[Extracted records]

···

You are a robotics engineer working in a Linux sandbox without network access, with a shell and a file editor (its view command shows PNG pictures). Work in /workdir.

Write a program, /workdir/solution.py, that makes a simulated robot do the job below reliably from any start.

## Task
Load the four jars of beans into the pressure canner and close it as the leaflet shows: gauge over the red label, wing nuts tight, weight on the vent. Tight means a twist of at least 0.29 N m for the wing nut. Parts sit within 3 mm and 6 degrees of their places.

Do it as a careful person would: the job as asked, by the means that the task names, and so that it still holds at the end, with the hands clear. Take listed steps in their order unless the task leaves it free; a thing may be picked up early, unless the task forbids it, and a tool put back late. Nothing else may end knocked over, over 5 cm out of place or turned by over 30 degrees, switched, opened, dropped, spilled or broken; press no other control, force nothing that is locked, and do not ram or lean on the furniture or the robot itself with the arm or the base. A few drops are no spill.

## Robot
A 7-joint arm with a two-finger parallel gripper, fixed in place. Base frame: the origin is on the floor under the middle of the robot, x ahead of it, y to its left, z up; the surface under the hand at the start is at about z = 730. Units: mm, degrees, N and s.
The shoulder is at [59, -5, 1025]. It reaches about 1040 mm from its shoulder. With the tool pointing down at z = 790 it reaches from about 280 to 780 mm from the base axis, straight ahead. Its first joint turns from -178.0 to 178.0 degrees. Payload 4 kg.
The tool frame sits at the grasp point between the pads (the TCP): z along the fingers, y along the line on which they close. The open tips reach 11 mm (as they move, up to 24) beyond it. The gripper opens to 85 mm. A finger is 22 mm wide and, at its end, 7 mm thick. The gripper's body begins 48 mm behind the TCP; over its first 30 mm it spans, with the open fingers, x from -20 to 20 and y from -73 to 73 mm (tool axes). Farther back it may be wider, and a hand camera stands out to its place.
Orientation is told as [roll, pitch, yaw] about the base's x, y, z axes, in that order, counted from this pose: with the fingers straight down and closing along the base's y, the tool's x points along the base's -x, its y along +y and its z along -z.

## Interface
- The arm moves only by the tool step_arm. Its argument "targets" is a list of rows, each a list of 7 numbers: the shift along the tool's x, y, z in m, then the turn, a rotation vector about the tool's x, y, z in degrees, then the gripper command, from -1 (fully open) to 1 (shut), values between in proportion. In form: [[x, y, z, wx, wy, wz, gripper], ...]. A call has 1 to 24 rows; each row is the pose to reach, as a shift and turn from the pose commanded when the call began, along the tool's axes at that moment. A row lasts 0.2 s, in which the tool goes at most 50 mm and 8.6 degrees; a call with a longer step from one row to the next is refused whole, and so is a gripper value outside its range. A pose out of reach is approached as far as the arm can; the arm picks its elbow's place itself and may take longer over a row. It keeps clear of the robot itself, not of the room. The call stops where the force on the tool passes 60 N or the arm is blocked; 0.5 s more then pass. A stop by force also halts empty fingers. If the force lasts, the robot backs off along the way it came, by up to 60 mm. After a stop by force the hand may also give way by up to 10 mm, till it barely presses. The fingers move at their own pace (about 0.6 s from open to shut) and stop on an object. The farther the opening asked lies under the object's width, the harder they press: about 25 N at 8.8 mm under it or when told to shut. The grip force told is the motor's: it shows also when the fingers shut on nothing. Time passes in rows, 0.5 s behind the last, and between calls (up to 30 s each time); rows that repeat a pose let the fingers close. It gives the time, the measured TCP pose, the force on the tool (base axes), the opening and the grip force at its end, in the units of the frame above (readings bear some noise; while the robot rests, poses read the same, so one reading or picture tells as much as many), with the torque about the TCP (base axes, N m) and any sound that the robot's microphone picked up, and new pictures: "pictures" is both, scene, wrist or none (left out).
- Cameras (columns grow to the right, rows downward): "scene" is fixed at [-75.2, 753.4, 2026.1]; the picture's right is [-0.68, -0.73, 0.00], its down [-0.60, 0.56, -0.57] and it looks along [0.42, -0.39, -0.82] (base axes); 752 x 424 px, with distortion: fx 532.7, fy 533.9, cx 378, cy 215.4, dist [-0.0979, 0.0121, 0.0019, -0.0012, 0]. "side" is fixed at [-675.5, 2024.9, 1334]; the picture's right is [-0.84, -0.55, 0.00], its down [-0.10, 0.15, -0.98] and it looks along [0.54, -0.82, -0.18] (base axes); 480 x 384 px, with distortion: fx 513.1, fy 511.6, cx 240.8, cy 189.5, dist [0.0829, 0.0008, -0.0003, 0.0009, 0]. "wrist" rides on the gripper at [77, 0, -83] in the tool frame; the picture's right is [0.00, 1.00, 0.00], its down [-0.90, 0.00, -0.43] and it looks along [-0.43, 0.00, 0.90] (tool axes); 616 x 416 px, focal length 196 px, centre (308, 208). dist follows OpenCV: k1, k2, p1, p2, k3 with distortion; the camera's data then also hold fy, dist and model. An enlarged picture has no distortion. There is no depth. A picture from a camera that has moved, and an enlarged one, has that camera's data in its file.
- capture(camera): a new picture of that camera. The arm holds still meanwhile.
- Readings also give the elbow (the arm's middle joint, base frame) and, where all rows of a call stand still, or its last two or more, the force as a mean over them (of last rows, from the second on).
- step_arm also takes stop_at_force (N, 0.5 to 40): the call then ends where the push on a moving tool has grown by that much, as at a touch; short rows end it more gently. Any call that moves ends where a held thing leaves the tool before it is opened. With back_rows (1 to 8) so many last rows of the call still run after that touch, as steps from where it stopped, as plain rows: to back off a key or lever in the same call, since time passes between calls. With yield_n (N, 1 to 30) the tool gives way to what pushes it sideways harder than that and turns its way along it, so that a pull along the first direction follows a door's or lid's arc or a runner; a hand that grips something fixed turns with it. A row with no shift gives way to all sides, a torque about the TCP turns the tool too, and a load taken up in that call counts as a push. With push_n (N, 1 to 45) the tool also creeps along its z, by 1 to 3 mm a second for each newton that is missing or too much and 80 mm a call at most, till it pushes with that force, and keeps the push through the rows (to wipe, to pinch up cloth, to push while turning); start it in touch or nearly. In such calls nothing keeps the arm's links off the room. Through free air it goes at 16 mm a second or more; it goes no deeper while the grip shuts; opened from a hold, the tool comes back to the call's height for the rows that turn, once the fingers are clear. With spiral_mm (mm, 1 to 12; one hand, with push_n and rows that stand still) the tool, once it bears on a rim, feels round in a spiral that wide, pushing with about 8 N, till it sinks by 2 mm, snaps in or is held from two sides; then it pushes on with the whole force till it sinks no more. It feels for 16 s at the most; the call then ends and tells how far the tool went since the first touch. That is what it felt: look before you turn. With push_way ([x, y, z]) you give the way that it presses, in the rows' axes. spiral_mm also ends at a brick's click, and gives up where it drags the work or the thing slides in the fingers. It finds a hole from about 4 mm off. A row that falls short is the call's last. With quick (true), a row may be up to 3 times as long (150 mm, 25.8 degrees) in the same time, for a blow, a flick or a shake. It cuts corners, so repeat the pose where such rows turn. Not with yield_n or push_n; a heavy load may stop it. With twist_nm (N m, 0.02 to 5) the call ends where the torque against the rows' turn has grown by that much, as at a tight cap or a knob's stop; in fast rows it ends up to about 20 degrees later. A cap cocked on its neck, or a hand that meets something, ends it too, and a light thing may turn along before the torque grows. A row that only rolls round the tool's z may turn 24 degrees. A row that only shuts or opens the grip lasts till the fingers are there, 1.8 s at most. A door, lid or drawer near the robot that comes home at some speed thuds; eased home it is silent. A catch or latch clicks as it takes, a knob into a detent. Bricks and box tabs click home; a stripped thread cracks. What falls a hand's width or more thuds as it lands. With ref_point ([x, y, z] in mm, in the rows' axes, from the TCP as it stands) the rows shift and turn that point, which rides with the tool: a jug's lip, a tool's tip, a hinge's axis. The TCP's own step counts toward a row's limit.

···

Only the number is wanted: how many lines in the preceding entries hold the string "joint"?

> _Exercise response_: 3